The improvements in health care that we enjoy today are not simply the result of advances in medical science. They also reflect the mind-set and specialized knowledge that engineers bring to the table. As research under way at U.Va. shows, engineers are essential partners in reducing suffering around the world.

Better Bone Grafts

For Robert Amanfu (BME ’07), getting full value from his tuition means doing research. “The classroom is great,” he says, “but you cover existing knowledge. Research gives you the opportunity to have a part in discovering new knowledge.”

Amanfu is working in Edward Botchwey’s laboratory. Botchwey, an assistant professor of biomedical engineering, is studying the potential of using phospholipids to enhance the success of synthetic bone grafts. Researchers currently create bone grafts by injecting bone cells and growth-promoting proteins into a polymer scaffold. The problem is that the polymer creates an acidic environment, among other factors, that degrades the proteins. Phospholipids may prove to be an effective substitute.

Amanfu began his research career during his first year working in the corrosion laboratory in the Department of Materials Science and Engineering. “It was a great experience,” he recalls, “but I wanted a project closer to my own area of interest.” Amanfu met with Thomas Skalak, the chair of the Department of Biomedical Engineering, and secured a place in his laboratory. Botchwey approached him in spring 2006 and recruited him for his project.

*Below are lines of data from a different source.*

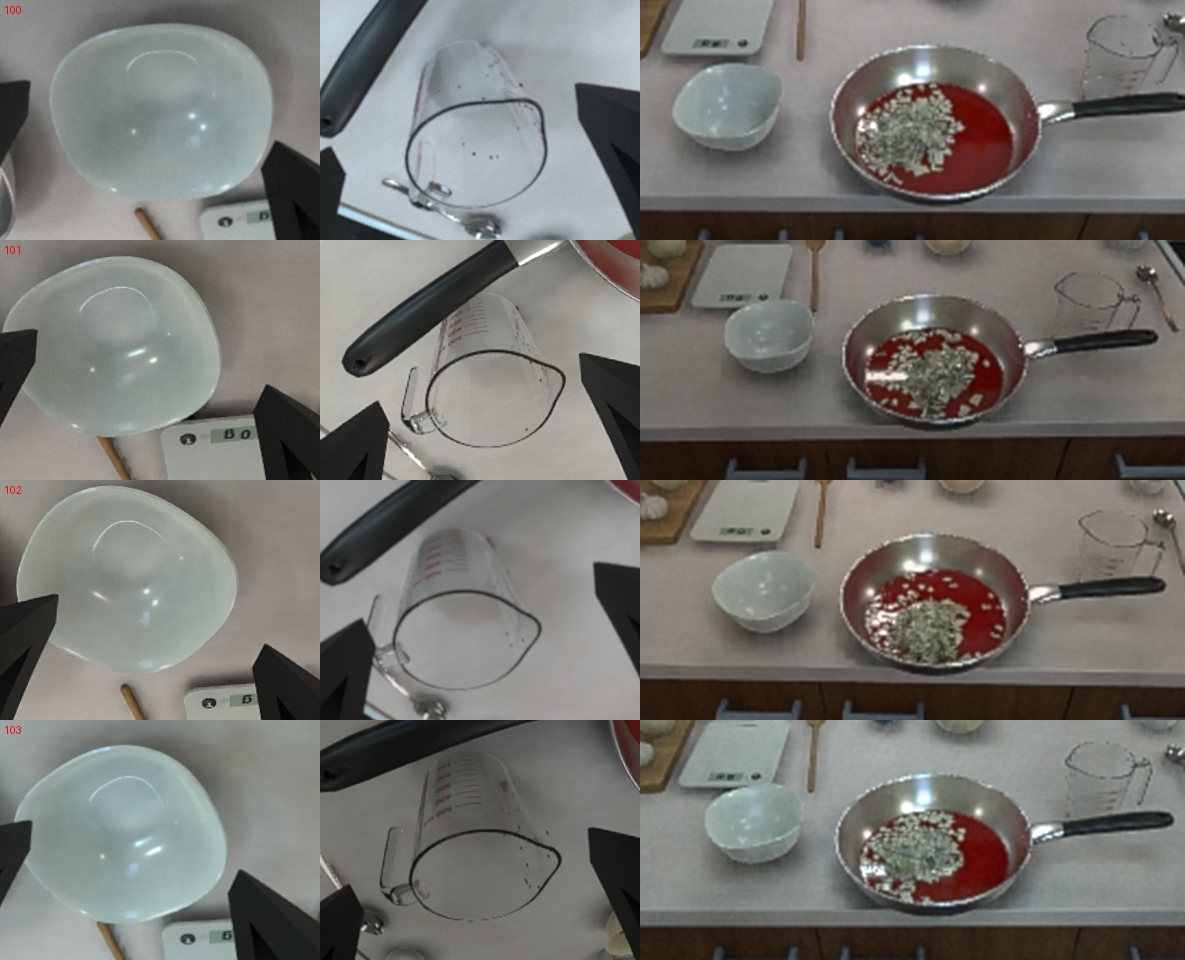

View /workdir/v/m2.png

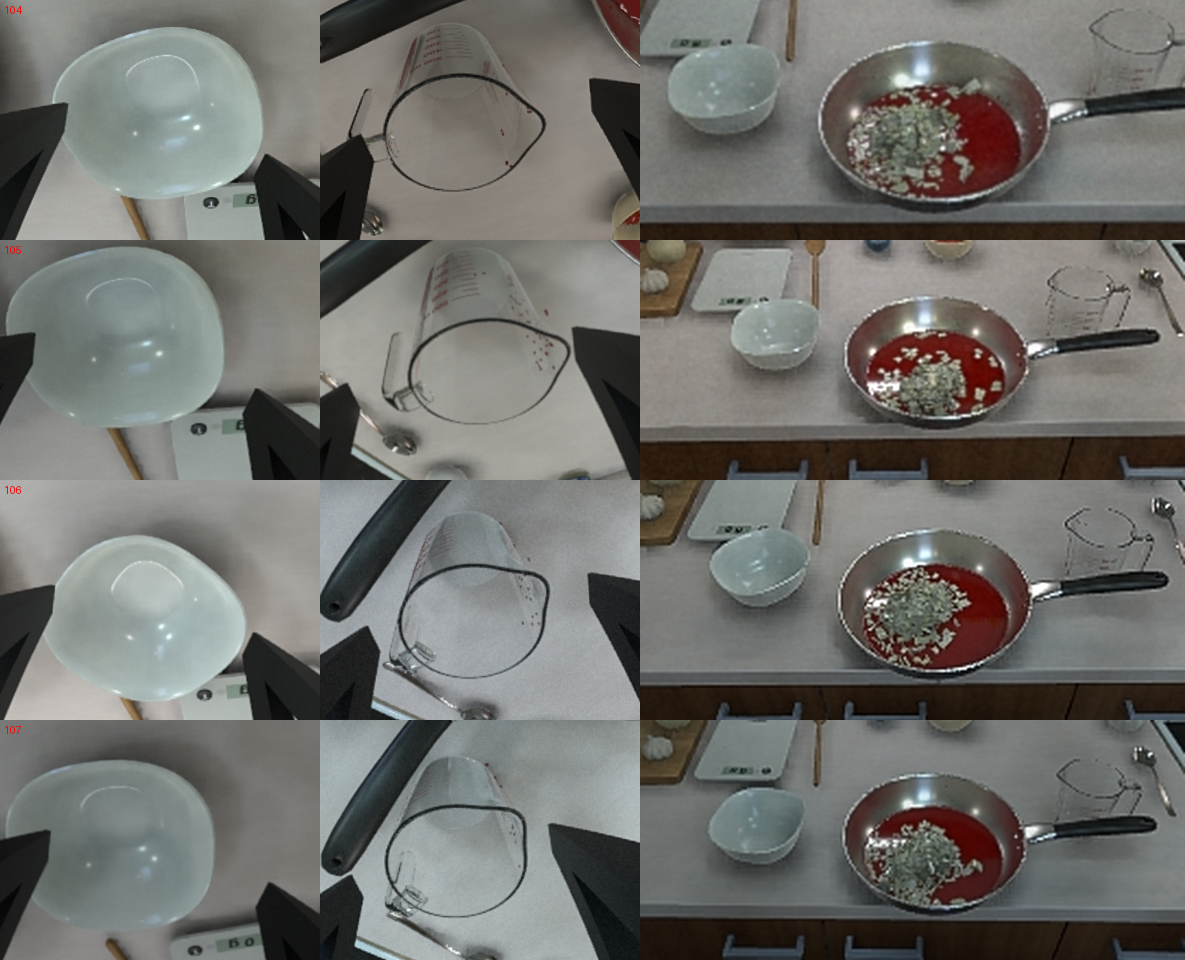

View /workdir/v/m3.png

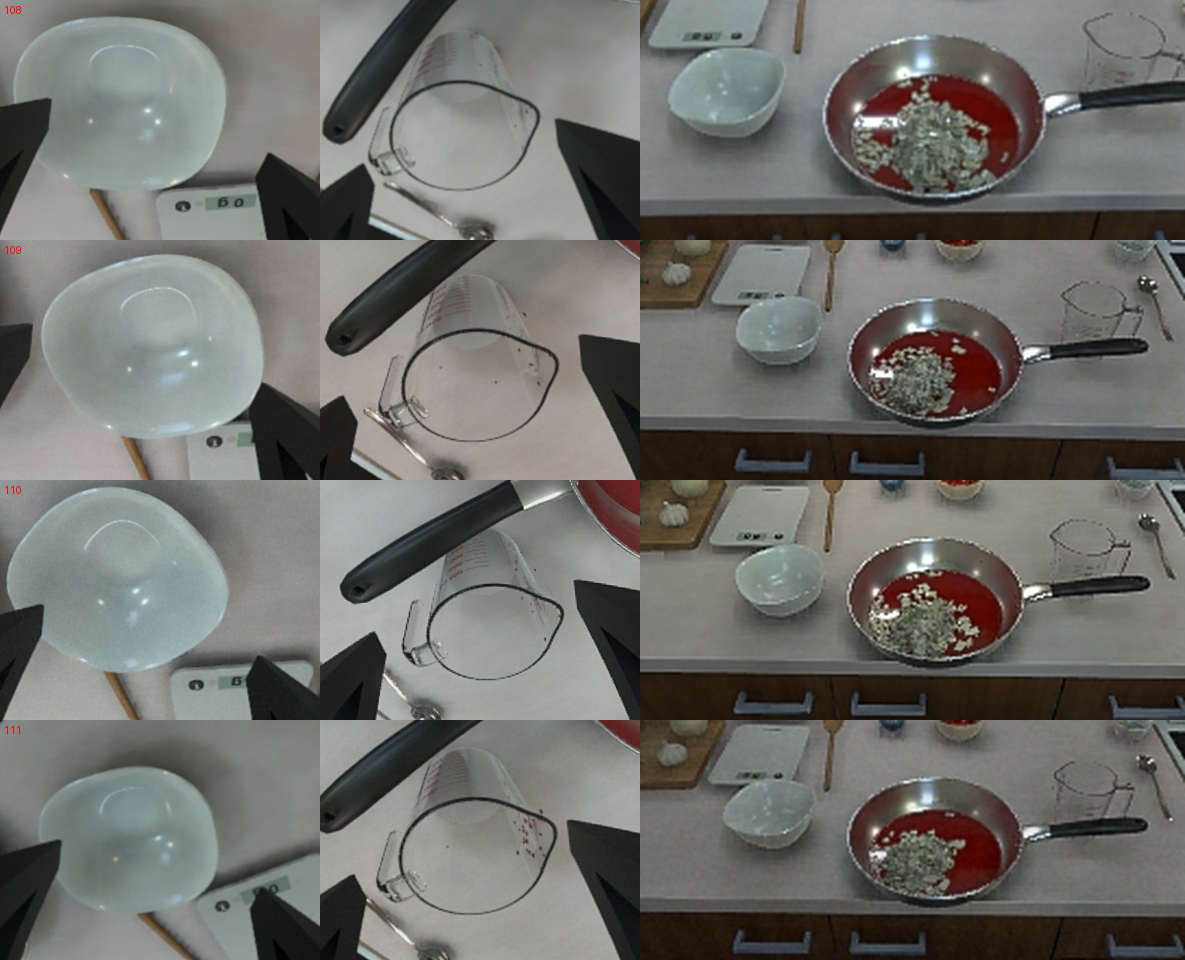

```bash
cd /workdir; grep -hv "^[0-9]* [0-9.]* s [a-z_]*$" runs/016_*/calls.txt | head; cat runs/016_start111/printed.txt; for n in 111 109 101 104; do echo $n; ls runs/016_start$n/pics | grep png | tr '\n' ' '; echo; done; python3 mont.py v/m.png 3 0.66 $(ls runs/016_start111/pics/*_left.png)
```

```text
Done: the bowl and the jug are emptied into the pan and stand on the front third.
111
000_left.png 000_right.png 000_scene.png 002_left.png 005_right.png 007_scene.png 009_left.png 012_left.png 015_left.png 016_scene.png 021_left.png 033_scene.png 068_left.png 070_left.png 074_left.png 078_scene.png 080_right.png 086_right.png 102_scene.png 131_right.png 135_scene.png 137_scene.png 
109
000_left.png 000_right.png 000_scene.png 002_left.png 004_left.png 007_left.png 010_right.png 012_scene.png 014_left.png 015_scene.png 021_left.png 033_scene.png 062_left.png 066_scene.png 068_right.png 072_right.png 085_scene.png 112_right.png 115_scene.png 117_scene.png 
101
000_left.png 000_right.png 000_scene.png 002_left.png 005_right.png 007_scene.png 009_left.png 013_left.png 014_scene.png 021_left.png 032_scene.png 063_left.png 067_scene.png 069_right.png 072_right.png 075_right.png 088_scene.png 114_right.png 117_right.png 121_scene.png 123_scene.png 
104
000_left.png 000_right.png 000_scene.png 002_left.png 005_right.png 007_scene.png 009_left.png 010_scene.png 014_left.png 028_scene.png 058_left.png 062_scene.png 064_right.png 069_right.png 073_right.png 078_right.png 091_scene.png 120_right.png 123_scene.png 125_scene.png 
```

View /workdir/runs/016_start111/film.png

“It’s not difficult finding a research opportunity in the Engineering School if you’re enthusiastic,” Amanfu says. “Faculty members are very receptive to undergraduates. They are sympathetic to the student perspective, and they understand why students want to do research.”

The Healing Power of Fat

Peter Stapor (BME ’08) approached his work in Shayn Peirce-Cottler’s laboratory as an apprenticeship. Over the course of a year, he moved from sterilizing Petri dishes to serving as a full-fledged lab technician. He learned how to harvest tissue from rats and stain it as part of an experiment to track the ability of adipose stromal cells (ASCs) from fat tissue to generate blood vessel growth.

Last summer, he took part in a study to develop a way to spray ASCs on chronic wounds, like bedsores, to promote healing. “I was trying to figure out the optimum distribution of the spray to ensure cell survival,” he says.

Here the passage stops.